Узник мог ходить, дышать свежим воздухом, хорошо питаться — но ходить ему было некуда, пировать незачем, да и дышать, собственно, тоже.

Даже самая форма комнаты раздражала его. Одна из коротких стен была плоская, а другая почему-то углом, словно нос корабля. Через три дня тишины и какао этот угол стал просто бесить Тернбула. Он не мог спокойно думать о том, что две линии сходятся, никуда не указывая. Через пять дней он уткнулся туда лицом, через двадцать пять чуть не разбил об него голову. После чего им овладело тупое спокойствие, и на угол он глядел с бесцельным любопытством.

Ему было свойственно все узнавать и разнюхивать, словно он стал Робинзоном Крузо, особенно же влекли его дырки в стене. Довольно скоро он обнаружил, что к ним подведены длинные трубы, по которым идет воздух, видимо — с хорошего курорта. Однажды, осматривая их в пятый раз, он заметил в одной слабый свет, сунул в дырку руку и нащупал совсем недалеко какую-то хлопающую заслонку, которая закрывала конец трубы. Он приподнял ее, труба вела в соседнюю камеру.

Механизация наших дней хороша тем, что если что-нибудь портится, оно портится начисто. Наши механизмы не починишь так просто, как прежние орудия или живой организм. Из винтовки можно убить слона, но раненый слон легко сломает винтовку. Можно создать сильную армию на одном страхе; но вполне возможно, что рано или поздно солдаты испугаются противников больше, чем офицеров. Так и канализация: пока она действует, все прекрасно, но стоит ей испортиться, и город отравлен. Наши машины и приборы прекрасно экономят время, но почти совсем не умеют противостоять человеку. Достать конфету из автомата легче, чем купить ее; но если мы ее украдем, автомат не погонится за нами.
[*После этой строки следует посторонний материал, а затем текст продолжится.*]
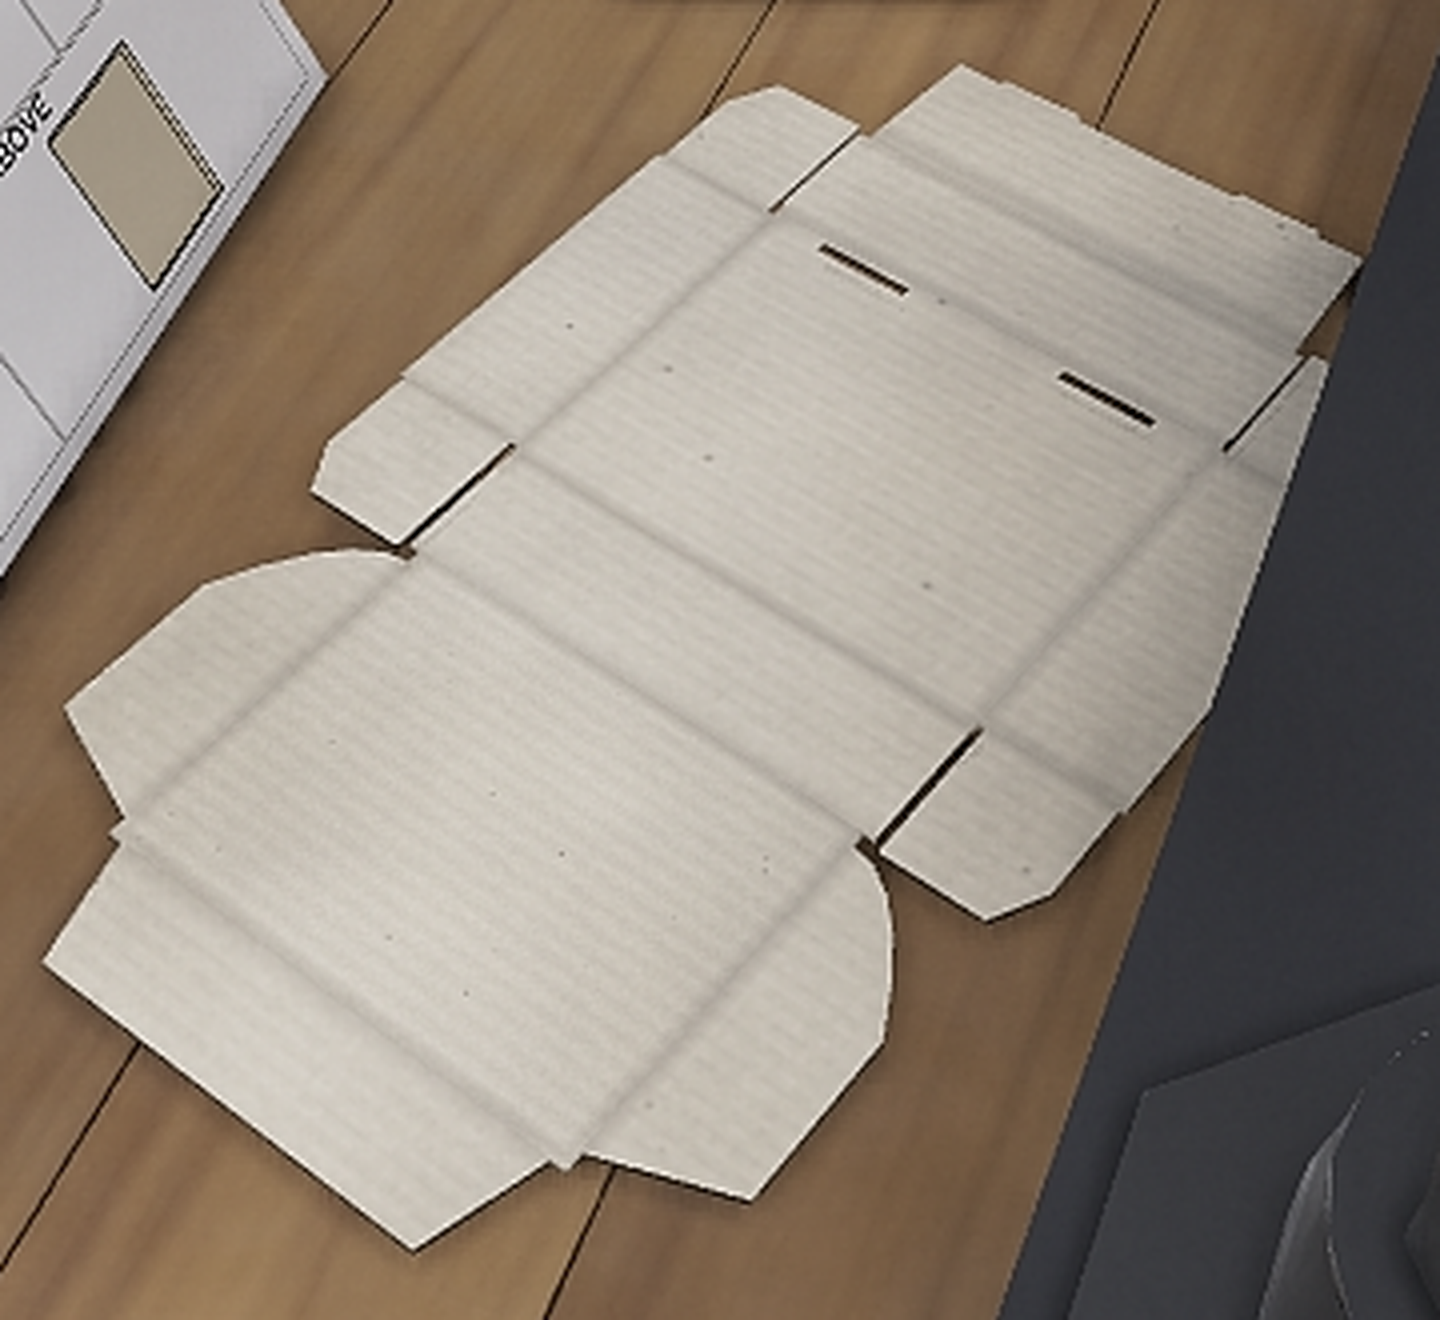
Тернбул скоро открыл эти истины, исследуя гигантский механизм сумасшедшего дома. С тех пор, как его втолкнули в камеру, палату или келью, он немало пережил. Приступ гордости и даже радости сменился холодной пустотой. Потом проснулось любопытство, побудившее его все рассматривать; он многое обнаружил, причем больше всего его раздражали непонятный угол и какая-то железка, торчавшая из стены. Потом его обуяло безумие, которое описывать не мне, а тем, кто любит копаться в бездне человеческой души. Прошло и оно, оставив по себе злое раздражение. Когда он давно уже обрел ту безнадежную бодрость, которую обретает человек на необитаемом острове, ему были неприятны и стены, и пол, а главное — он яростно ненавидел непонятную железку.